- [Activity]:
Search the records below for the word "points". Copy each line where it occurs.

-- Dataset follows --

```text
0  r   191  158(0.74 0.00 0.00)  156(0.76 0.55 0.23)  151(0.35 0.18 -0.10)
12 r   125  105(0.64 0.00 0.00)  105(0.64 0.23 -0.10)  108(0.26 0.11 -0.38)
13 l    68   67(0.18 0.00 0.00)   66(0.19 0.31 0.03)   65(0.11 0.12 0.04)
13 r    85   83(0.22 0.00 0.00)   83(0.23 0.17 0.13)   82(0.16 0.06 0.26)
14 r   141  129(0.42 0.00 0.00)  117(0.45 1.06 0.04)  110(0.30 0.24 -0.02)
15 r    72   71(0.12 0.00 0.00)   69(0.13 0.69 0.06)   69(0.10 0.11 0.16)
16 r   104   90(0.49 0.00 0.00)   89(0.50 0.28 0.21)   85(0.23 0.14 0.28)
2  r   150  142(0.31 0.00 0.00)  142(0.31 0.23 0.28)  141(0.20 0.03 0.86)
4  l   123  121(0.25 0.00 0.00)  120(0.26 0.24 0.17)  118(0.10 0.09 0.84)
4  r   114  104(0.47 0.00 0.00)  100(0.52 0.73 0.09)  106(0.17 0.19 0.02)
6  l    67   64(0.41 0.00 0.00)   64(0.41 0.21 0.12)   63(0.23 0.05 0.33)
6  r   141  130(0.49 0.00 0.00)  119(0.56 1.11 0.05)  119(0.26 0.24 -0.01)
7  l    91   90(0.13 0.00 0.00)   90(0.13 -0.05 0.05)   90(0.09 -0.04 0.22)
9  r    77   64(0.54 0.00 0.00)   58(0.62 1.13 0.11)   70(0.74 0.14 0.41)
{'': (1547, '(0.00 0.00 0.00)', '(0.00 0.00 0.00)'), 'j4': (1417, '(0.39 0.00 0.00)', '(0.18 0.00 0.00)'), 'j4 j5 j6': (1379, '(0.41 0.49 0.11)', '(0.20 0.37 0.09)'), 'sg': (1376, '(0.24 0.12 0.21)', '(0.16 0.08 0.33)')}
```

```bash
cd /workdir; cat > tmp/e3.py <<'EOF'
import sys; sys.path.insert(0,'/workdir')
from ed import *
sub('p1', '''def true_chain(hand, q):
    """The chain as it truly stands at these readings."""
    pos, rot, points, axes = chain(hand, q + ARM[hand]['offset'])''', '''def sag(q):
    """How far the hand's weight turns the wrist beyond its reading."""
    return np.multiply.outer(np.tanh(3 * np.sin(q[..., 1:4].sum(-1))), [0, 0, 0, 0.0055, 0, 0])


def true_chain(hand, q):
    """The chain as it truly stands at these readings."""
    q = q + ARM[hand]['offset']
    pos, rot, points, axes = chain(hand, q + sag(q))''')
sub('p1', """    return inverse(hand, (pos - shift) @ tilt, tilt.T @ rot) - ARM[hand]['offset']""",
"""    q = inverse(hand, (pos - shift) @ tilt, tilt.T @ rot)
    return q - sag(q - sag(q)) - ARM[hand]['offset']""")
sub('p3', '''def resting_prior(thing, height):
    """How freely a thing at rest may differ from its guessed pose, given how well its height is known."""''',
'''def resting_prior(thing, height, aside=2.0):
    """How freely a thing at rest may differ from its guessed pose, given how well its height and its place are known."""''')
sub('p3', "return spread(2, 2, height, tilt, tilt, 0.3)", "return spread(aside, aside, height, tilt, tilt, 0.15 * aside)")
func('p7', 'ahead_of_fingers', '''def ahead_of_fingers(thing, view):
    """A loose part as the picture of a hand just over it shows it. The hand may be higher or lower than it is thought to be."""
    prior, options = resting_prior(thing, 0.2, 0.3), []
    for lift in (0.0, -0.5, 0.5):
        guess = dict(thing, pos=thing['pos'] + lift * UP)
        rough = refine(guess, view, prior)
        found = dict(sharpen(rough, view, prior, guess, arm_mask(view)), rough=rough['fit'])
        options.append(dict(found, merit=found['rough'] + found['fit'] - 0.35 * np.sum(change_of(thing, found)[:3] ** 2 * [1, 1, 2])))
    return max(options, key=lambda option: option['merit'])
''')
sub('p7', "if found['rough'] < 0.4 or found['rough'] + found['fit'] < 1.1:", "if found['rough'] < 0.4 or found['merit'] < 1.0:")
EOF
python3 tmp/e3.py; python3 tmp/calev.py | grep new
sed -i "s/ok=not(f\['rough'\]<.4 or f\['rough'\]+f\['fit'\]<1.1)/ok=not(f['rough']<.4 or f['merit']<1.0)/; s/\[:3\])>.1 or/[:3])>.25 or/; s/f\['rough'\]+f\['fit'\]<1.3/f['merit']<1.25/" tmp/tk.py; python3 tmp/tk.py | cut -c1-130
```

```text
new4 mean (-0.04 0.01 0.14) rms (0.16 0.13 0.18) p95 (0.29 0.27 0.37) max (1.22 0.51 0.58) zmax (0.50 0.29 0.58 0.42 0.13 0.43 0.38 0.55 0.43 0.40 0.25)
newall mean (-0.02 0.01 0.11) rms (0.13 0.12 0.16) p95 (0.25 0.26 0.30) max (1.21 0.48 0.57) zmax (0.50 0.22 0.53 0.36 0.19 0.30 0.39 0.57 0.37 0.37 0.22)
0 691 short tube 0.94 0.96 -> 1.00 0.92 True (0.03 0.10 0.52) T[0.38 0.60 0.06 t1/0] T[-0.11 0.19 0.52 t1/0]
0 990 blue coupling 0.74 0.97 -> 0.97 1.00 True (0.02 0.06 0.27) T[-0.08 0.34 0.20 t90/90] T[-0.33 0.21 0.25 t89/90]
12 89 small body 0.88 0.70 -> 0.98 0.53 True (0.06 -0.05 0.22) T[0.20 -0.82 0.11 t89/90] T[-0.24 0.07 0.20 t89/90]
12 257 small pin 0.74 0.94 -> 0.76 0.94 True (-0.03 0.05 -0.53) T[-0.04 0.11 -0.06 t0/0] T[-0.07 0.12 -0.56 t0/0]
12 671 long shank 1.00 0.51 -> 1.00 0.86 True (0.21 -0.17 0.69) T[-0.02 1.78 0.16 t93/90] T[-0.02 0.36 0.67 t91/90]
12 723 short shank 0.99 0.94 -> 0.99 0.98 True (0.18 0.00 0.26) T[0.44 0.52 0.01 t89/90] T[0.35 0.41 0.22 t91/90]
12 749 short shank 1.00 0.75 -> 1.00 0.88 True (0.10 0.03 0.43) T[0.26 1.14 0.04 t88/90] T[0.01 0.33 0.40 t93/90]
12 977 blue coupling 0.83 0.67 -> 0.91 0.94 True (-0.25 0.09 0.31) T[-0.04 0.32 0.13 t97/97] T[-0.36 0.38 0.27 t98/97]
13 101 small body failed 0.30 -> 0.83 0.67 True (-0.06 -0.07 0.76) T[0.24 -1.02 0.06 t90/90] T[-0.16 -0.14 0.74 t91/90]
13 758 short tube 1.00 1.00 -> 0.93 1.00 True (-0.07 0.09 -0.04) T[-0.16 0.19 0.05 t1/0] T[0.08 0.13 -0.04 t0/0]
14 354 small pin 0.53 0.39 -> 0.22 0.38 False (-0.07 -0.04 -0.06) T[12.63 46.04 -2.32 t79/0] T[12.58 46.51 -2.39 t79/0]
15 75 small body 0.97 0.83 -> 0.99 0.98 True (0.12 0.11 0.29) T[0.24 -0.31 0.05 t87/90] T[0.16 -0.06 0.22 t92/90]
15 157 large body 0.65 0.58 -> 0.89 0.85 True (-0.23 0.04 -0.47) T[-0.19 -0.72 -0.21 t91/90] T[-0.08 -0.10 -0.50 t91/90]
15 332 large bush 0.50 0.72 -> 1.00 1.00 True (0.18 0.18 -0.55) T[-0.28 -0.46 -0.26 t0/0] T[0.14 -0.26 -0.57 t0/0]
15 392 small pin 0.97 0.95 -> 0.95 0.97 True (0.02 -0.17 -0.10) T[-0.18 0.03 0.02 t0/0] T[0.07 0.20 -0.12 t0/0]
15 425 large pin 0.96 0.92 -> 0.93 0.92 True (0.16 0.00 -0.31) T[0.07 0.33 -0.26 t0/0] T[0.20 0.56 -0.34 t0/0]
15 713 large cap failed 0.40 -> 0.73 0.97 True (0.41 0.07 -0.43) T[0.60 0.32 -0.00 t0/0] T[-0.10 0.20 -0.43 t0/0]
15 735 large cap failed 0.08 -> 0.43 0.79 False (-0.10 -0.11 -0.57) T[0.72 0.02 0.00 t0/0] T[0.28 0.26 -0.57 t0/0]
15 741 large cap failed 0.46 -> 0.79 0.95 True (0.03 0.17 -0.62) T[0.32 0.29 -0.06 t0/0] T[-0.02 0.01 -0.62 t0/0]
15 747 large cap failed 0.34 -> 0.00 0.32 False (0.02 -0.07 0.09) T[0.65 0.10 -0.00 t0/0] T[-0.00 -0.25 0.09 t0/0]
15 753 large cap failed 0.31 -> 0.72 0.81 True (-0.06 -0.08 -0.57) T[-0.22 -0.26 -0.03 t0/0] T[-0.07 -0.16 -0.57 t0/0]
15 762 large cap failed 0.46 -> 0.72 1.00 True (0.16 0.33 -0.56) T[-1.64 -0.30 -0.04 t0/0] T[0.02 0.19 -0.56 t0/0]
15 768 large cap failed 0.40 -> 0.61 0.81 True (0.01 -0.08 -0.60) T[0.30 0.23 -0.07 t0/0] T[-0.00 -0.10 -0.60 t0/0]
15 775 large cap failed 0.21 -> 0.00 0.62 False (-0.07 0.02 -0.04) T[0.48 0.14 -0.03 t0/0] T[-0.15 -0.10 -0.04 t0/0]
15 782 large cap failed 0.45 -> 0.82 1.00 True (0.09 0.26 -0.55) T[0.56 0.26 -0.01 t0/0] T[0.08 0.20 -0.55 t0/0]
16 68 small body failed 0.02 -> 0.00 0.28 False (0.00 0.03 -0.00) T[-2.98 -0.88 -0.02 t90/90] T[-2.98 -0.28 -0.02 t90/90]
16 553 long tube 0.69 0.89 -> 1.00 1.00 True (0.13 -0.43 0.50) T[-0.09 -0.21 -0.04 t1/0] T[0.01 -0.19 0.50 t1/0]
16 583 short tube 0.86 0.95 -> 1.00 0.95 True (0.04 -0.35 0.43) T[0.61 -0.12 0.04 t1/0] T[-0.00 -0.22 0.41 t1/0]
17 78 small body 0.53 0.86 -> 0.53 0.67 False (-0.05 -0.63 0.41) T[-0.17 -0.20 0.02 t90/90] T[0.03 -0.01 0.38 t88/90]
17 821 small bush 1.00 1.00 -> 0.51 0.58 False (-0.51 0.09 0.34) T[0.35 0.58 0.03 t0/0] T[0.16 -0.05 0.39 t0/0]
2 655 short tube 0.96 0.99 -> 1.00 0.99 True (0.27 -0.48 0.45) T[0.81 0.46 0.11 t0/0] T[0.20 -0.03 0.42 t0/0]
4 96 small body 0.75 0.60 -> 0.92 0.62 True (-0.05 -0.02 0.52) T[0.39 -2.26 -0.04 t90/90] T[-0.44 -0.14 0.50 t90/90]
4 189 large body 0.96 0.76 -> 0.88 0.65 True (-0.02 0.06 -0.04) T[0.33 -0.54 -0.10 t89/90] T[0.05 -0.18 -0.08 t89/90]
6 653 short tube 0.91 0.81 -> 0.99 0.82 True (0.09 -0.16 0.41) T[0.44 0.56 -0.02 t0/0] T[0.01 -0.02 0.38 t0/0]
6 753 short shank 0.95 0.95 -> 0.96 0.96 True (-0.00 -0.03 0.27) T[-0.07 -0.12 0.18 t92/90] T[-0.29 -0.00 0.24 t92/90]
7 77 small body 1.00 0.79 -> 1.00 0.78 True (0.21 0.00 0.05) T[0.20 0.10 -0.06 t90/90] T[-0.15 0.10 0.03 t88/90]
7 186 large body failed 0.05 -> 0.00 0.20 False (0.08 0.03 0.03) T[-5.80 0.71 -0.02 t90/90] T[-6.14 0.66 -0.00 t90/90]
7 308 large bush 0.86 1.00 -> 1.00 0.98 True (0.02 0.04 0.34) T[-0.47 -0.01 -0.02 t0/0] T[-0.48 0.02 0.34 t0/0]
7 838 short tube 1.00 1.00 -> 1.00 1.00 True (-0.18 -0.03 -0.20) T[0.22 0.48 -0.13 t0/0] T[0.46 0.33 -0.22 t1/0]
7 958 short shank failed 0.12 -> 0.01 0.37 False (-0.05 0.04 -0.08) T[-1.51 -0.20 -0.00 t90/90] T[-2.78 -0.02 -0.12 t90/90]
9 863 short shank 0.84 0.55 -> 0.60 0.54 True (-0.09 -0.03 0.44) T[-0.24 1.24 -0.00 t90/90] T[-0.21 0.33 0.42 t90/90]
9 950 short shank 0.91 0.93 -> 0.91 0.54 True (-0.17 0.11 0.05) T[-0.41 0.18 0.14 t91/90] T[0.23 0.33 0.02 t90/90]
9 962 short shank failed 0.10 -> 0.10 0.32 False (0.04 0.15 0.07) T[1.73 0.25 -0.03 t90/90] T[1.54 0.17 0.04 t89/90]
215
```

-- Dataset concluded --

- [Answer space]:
    pos, rot, points, axes = chain(hand, q + ARM[hand]['offset'])''', '''def sag(q):
    pos, rot, points, axes = chain(hand, q + sag(q))''')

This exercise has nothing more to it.